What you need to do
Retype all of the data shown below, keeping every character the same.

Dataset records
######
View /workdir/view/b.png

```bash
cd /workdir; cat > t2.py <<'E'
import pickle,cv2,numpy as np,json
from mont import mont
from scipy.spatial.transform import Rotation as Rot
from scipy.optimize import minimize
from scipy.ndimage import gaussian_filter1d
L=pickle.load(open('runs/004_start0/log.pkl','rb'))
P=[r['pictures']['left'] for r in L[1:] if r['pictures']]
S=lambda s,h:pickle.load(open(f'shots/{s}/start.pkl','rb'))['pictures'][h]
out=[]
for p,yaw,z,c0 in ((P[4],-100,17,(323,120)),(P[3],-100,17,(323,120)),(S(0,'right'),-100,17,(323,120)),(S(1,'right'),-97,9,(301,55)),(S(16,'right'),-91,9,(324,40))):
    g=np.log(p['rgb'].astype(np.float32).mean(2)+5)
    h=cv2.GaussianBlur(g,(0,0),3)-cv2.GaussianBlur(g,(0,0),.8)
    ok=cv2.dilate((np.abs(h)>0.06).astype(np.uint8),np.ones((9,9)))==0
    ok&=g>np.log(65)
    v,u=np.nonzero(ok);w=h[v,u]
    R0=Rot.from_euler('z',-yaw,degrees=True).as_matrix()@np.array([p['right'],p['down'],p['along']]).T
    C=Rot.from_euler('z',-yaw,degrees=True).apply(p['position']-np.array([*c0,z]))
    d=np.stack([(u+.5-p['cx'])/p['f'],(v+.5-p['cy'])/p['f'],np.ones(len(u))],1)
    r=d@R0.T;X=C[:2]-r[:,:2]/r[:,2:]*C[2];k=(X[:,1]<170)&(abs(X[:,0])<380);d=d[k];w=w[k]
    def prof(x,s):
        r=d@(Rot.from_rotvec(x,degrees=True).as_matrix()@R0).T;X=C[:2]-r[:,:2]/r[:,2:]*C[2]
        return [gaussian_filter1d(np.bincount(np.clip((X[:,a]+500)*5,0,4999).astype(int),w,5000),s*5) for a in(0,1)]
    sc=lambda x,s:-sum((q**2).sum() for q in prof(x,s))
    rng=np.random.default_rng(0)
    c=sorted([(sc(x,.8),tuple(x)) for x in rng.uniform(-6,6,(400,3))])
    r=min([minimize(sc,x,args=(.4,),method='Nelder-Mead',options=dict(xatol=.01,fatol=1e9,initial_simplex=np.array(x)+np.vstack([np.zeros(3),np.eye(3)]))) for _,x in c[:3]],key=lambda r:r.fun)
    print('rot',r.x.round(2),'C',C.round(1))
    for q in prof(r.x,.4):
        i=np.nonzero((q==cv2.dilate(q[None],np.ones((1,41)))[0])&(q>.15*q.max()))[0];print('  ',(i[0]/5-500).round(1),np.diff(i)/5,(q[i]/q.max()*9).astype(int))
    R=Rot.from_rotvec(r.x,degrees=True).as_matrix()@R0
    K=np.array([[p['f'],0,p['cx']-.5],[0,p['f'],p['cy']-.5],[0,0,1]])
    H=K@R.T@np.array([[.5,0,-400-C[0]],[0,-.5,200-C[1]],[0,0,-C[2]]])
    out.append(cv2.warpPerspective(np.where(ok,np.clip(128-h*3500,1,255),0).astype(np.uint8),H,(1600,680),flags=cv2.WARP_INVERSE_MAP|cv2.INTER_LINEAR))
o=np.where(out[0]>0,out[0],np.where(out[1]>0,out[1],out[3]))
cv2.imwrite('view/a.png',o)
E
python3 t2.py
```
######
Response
View /workdir/view/b.png

```bash
cd /workdir; cat > t2.py <<'E'
import pickle,cv2,numpy as np,json
from mont import mont
from scipy.spatial.transform import Rotation as Rot
from scipy.optimize import minimize
from scipy.ndimage import gaussian_filter1d
L=pickle.load(open('runs/004_start0/log.pkl','rb'))
P=[r['pictures']['left'] for r in L[1:] if r['pictures']]
S=lambda s,h:pickle.load(open(f'shots/{s}/start.pkl','rb'))['pictures'][h]
out=[]
for p,yaw,z,c0 in ((P[4],-100,17,(323,120)),(P[3],-100,17,(323,120)),(S(0,'right'),-100,17,(323,120)),(S(1,'right'),-97,9,(301,55)),(S(16,'right'),-91,9,(324,40))):
    g=np.log(p['rgb'].astype(np.float32).mean(2)+5)
    h=cv2.GaussianBlur(g,(0,0),3)-cv2.GaussianBlur(g,(0,0),.8)
    ok=cv2.dilate((np.abs(h)>0.06).astype(np.uint8),np.ones((9,9)))==0
    ok&=g>np.log(65)
    v,u=np.nonzero(ok);w=h[v,u]
    R0=Rot.from_euler('z',-yaw,degrees=True).as_matrix()@np.array([p['right'],p['down'],p['along']]).T
    C=Rot.from_euler('z',-yaw,degrees=True).apply(p['position']-np.array([*c0,z]))
    d=np.stack([(u+.5-p['cx'])/p['f'],(v+.5-p['cy'])/p['f'],np.ones(len(u))],1)
    r=d@R0.T;X=C[:2]-r[:,:2]/r[:,2:]*C[2];k=(X[:,1]<170)&(abs(X[:,0])<380);d=d[k];w=w[k]
    def prof(x,s):
        r=d@(Rot.from_rotvec(x,degrees=True).as_matrix()@R0).T;X=C[:2]-r[:,:2]/r[:,2:]*C[2]
        return [gaussian_filter1d(np.bincount(np.clip((X[:,a]+500)*5,0,4999).astype(int),w,5000),s*5) for a in(0,1)]
    sc=lambda x,s:-sum((q**2).sum() for q in prof(x,s))
    rng=np.random.default_rng(0)
    c=sorted([(sc(x,.8),tuple(x)) for x in rng.uniform(-6,6,(400,3))])
    r=min([minimize(sc,x,args=(.4,),method='Nelder-Mead',options=dict(xatol=.01,fatol=1e9,initial_simplex=np.array(x)+np.vstack([np.zeros(3),np.eye(3)]))) for _,x in c[:3]],key=lambda r:r.fun)
    print('rot',r.x.round(2),'C',C.round(1))
    for q in prof(r.x,.4):
        i=np.nonzero((q==cv2.dilate(q[None],np.ones((1,41)))[0])&(q>.15*q.max()))[0];print('  ',(i[0]/5-500).round(1),np.diff(i)/5,(q[i]/q.max()*9).astype(int))
    R=Rot.from_rotvec(r.x,degrees=True).as_matrix()@R0
    K=np.array([[p['f'],0,p['cx']-.5],[0,p['f'],p['cy']-.5],[0,0,1]])
    H=K@R.T@np.array([[.5,0,-400-C[0]],[0,-.5,200-C[1]],[0,0,-C[2]]])
    out.append(cv2.warpPerspective(np.where(ok,np.clip(128-h*3500,1,255),0).astype(np.uint8),H,(1600,680),flags=cv2.WARP_INVERSE_MAP|cv2.INTER_LINEAR))
o=np.where(out[0]>0,out[0],np.where(out[1]>0,out[1],out[3]))
cv2.imwrite('view/a.png',o)
E
python3 t2.py
```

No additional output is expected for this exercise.